Tampoco es fortuito que la gran extensión de la corrupción que ha sufrido España en estos 40 años coincida con esta debilitación de la Administración pública, y de órganos constitucionales como el Poder Judicial o el Tribunal de Cuentas, como instituciones independientes del poder político, y con la captura de parte de sus servidores en la arena política, para los cuales su carrera administrativa está ligada a la buena fortuna del partido que hayan elegido.

Es cierto que la Constitución Española señala que el Gobierno dirige la Administración civil y militar, como a menudo les gusta recordar a nuestros políticos.

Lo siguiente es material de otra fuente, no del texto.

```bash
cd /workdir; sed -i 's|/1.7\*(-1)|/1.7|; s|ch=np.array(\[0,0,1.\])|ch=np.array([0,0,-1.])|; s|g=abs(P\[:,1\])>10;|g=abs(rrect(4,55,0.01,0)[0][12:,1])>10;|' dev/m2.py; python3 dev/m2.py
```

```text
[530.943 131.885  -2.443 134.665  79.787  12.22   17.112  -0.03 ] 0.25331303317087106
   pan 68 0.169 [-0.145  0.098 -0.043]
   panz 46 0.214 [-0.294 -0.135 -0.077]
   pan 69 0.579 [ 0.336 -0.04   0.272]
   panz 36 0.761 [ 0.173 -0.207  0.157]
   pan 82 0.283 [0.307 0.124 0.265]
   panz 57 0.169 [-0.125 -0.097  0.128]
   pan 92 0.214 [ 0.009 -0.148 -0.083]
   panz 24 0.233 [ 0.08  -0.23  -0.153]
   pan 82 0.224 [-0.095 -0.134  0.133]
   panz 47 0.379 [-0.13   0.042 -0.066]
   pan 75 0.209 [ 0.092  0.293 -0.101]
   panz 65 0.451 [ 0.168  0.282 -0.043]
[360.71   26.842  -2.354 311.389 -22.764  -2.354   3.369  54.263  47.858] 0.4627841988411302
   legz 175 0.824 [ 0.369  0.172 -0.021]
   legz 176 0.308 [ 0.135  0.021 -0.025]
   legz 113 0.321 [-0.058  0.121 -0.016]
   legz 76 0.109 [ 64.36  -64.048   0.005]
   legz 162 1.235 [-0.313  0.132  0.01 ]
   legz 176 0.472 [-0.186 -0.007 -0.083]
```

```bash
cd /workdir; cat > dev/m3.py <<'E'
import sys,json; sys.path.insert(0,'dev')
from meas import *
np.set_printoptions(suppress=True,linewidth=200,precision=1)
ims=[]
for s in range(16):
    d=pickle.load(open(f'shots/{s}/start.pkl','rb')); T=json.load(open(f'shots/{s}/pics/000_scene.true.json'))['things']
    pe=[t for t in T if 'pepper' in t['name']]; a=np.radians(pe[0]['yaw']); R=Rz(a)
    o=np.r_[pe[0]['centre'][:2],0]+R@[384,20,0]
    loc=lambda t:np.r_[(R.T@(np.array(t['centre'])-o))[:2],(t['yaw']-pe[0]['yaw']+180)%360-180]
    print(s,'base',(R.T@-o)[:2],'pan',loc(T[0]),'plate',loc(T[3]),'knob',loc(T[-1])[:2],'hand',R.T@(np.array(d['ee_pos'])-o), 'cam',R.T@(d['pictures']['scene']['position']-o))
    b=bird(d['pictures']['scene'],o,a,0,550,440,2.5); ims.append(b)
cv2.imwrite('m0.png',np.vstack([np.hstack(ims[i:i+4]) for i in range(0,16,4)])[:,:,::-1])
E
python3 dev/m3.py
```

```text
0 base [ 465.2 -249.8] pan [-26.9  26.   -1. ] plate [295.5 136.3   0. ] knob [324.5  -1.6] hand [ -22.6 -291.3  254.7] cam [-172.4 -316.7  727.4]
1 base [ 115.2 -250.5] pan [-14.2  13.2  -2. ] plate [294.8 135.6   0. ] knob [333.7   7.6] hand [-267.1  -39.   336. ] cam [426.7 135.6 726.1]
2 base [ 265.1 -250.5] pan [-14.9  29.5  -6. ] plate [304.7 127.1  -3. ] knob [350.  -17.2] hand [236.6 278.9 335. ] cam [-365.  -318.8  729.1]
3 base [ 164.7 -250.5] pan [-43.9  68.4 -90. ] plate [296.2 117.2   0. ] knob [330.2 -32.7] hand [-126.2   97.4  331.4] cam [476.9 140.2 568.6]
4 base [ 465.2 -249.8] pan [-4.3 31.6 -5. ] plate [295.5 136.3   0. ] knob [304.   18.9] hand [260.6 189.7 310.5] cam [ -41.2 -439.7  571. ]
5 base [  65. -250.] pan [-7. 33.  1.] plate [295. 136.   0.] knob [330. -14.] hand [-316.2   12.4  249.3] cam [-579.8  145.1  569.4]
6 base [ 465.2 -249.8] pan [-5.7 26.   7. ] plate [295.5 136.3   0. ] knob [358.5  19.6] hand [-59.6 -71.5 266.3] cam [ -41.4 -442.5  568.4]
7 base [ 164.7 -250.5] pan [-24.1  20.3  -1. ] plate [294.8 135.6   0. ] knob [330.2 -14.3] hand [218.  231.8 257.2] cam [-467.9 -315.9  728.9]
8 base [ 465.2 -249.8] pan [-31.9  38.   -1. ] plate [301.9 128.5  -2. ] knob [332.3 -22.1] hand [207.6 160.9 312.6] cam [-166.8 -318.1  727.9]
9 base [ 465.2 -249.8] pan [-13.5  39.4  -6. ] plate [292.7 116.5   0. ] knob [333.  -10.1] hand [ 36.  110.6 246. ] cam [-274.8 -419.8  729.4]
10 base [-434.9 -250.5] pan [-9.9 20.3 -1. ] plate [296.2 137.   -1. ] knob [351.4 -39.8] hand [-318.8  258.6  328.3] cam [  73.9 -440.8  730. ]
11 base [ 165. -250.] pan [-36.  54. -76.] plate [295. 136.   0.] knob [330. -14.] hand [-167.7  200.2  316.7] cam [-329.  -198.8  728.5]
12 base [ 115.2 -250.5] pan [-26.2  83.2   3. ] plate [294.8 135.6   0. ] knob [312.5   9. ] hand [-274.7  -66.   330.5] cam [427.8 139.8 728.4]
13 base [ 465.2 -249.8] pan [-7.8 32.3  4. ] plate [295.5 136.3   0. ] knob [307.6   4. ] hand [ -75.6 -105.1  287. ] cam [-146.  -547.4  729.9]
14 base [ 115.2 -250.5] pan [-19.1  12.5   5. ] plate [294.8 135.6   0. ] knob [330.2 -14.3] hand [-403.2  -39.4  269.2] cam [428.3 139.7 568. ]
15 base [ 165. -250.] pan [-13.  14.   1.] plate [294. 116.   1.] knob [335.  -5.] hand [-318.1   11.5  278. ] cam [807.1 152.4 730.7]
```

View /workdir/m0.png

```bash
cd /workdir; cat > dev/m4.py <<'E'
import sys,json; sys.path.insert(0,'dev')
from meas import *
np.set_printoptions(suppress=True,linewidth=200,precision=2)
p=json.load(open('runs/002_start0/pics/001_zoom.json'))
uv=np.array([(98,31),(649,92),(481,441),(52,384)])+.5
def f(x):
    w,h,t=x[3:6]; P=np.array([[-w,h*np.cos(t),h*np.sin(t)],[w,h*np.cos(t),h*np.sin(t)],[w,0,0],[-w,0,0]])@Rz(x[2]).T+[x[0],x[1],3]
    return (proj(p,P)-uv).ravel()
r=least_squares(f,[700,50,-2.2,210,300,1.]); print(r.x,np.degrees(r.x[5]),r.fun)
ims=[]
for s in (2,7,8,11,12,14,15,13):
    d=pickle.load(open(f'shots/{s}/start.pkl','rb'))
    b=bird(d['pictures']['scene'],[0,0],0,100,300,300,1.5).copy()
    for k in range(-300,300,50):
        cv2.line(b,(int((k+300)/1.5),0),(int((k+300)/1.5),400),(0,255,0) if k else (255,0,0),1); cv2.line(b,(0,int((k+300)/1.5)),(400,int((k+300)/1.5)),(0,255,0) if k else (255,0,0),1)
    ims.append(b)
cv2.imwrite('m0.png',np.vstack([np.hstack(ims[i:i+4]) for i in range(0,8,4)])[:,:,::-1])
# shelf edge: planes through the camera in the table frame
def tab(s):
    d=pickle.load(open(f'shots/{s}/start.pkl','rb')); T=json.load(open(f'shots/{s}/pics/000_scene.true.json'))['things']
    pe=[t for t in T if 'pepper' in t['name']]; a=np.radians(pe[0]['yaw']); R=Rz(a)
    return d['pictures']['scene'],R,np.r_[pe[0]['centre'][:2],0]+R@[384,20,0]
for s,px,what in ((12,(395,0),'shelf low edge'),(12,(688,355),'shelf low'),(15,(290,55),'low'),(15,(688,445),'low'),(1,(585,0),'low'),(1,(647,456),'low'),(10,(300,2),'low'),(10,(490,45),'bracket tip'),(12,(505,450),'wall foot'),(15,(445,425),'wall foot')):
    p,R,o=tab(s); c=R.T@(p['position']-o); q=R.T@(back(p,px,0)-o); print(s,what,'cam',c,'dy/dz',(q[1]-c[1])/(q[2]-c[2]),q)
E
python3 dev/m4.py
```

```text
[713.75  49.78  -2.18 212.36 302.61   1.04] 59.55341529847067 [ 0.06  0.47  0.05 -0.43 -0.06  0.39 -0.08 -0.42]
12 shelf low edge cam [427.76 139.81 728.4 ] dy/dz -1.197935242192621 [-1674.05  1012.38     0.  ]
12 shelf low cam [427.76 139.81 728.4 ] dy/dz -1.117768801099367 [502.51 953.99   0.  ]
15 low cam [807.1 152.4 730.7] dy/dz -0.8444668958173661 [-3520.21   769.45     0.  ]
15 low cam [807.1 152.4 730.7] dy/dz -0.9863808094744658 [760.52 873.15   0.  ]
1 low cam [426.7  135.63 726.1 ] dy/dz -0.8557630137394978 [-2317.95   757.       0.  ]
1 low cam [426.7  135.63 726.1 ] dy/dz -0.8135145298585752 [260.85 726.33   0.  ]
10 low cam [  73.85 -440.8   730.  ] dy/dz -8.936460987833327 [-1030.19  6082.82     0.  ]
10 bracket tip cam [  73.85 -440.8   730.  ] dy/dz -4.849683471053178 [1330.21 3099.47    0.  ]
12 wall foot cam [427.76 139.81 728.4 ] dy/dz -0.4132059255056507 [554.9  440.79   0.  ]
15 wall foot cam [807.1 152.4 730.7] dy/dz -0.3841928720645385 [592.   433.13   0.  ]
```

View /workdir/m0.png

Sin embargo, a veces parecen olvidar que también proclama solemnemente que “la Administración Pública sirve con objetividad los intereses generales, con sometimiento pleno a la ley y al Derecho” y que “la ley regulará el estatuto de los funcionarios públicos (…) y las garantías para la imparcialidad en el ejercicio de sus funciones”.

Es por esta razón que diversas normas han establecido que todos los puestos de la Administración pública deben ser servidos por empleados públicos, seleccionados con criterios  de mérito y capacidad, y que en los puestos más altos de la Administración, por lo menos hasta Director General, este nivel de exigencia debe ser mayor, sin perjuicio de que también puedan tenerse en cuenta otros criterios más subjetivos de confianza o lealtad.

Así, en todas las ocasiones en las que nuestros Gobiernos han vulnerado estos principios, no solamente han infringido la Ley, sino que también han hecho daño al país, permitiendo que tomen decisiones sobre dinero público personas que no son las más idóneas para ello, y debilitando de nuevo a nuestra Administración pública, haciéndola más dócil, cuando alguien intenta utilizarla para intereses espurios, y menos eficaz en la lucha contra la corrupción.

Fedeca en el pasado ha denunciado y ha recurrido las decisiones de Gobiernos de distintos colores de excepcionar de la condición de funcionarios públicos a un número importante de direcciones generales, utilizando una de las grietas que antes mencionábamos. Y, también ha decidido recurrir el Real Decreto 139/2020 y todas las normas posteriores que lo modifican o desarrollan, en cuanto que permiten que hasta 26 direcciones generales o cargos asimilados no sean ejercidas por funcionarios públicos.

Y lo ha hecho, no porque los altos funcionarios estemos enfadados o sintamos malestar, o porque nos limiten nuestra carrera administrativa (26 puestos son estadísticamente insignificantes); sino porque, como dice la frase que se atribuye al Cardenal Richelieu, “la principal labor de los servidores públicos es defender a los ciudadanos de los gobernantes”.

Confiemos en que esta vez, el Gobierno reflexione y aplique la máxima de Confucio de que “gobernar es rectificar”.